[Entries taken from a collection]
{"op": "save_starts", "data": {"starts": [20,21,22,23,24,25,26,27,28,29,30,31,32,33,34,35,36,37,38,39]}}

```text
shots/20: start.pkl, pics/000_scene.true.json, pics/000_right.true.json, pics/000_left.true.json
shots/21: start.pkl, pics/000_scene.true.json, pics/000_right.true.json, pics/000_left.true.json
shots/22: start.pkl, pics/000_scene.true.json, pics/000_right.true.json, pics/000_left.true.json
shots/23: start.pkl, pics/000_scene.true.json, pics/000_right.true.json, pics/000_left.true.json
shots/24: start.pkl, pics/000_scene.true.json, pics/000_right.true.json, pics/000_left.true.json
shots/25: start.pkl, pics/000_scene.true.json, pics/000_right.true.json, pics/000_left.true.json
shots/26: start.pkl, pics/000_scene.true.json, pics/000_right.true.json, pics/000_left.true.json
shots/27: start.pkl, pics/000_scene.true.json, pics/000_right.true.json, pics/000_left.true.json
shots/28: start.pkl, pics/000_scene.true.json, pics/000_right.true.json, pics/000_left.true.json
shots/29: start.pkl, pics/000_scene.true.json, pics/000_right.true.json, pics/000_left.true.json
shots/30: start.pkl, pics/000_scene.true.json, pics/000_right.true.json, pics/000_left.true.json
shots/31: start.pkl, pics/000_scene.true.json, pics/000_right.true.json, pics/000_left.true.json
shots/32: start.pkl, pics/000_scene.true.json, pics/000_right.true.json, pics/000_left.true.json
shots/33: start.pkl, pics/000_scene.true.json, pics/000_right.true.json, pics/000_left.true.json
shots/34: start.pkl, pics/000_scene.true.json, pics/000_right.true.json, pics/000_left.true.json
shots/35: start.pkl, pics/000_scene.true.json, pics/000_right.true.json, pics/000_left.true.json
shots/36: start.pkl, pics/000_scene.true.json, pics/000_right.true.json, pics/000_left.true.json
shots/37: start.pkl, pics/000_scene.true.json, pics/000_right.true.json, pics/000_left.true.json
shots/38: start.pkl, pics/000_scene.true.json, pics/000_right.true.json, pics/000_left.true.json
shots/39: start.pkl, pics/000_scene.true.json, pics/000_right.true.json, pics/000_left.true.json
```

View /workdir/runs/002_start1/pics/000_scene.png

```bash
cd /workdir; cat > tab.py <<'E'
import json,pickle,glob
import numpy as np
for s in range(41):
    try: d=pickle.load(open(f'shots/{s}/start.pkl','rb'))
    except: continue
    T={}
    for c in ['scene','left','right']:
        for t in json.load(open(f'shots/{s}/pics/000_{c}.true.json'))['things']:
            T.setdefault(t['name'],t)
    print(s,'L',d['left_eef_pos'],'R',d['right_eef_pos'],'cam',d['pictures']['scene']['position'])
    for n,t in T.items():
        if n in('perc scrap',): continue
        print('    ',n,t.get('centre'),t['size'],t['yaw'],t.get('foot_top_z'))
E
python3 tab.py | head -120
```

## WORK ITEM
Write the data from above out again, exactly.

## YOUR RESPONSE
{"op": "save_starts", "data": {"starts": [20,21,22,23,24,25,26,27,28,29,30,31,32,33,34,35,36,37,38,39]}}

```text
shots/20: start.pkl, pics/000_scene.true.json, pics/000_right.true.json, pics/000_left.true.json
shots/21: start.pkl, pics/000_scene.true.json, pics/000_right.true.json, pics/000_left.true.json
shots/22: start.pkl, pics/000_scene.true.json, pics/000_right.true.json, pics/000_left.true.json
shots/23: start.pkl, pics/000_scene.true.json, pics/000_right.true.json, pics/000_left.true.json
shots/24: start.pkl, pics/000_scene.true.json, pics/000_right.true.json, pics/000_left.true.json
shots/25: start.pkl, pics/000_scene.true.json, pics/000_right.true.json, pics/000_left.true.json
shots/26: start.pkl, pics/000_scene.true.json, pics/000_right.true.json, pics/000_left.true.json
shots/27: start.pkl, pics/000_scene.true.json, pics/000_right.true.json, pics/000_left.true.json
shots/28: start.pkl, pics/000_scene.true.json, pics/000_right.true.json, pics/000_left.true.json
shots/29: start.pkl, pics/000_scene.true.json, pics/000_right.true.json, pics/000_left.true.json
shots/30: start.pkl, pics/000_scene.true.json, pics/000_right.true.json, pics/000_left.true.json
shots/31: start.pkl, pics/000_scene.true.json, pics/000_right.true.json, pics/000_left.true.json
shots/32: start.pkl, pics/000_scene.true.json, pics/000_right.true.json, pics/000_left.true.json
shots/33: start.pkl, pics/000_scene.true.json, pics/000_right.true.json, pics/000_left.true.json
shots/34: start.pkl, pics/000_scene.true.json, pics/000_right.true.json, pics/000_left.true.json
shots/35: start.pkl, pics/000_scene.true.json, pics/000_right.true.json, pics/000_left.true.json
shots/36: start.pkl, pics/000_scene.true.json, pics/000_right.true.json, pics/000_left.true.json
shots/37: start.pkl, pics/000_scene.true.json, pics/000_right.true.json, pics/000_left.true.json
shots/38: start.pkl, pics/000_scene.true.json, pics/000_right.true.json, pics/000_left.true.json
shots/39: start.pkl, pics/000_scene.true.json, pics/000_right.true.json, pics/000_left.true.json
```

View /workdir/runs/002_start1/pics/000_scene.png

```bash
cd /workdir; cat > tab.py <<'E'
import json,pickle,glob
import numpy as np
for s in range(41):
    try: d=pickle.load(open(f'shots/{s}/start.pkl','rb'))
    except: continue
    T={}
    for c in ['scene','left','right']:
        for t in json.load(open(f'shots/{s}/pics/000_{c}.true.json'))['things']:
            T.setdefault(t['name'],t)
    print(s,'L',d['left_eef_pos'],'R',d['right_eef_pos'],'cam',d['pictures']['scene']['position'])
    for n,t in T.items():
        if n in('perc scrap',): continue
        print('    ',n,t.get('centre'),t['size'],t['yaw'],t.get('foot_top_z'))
E
python3 tab.py | head -120
```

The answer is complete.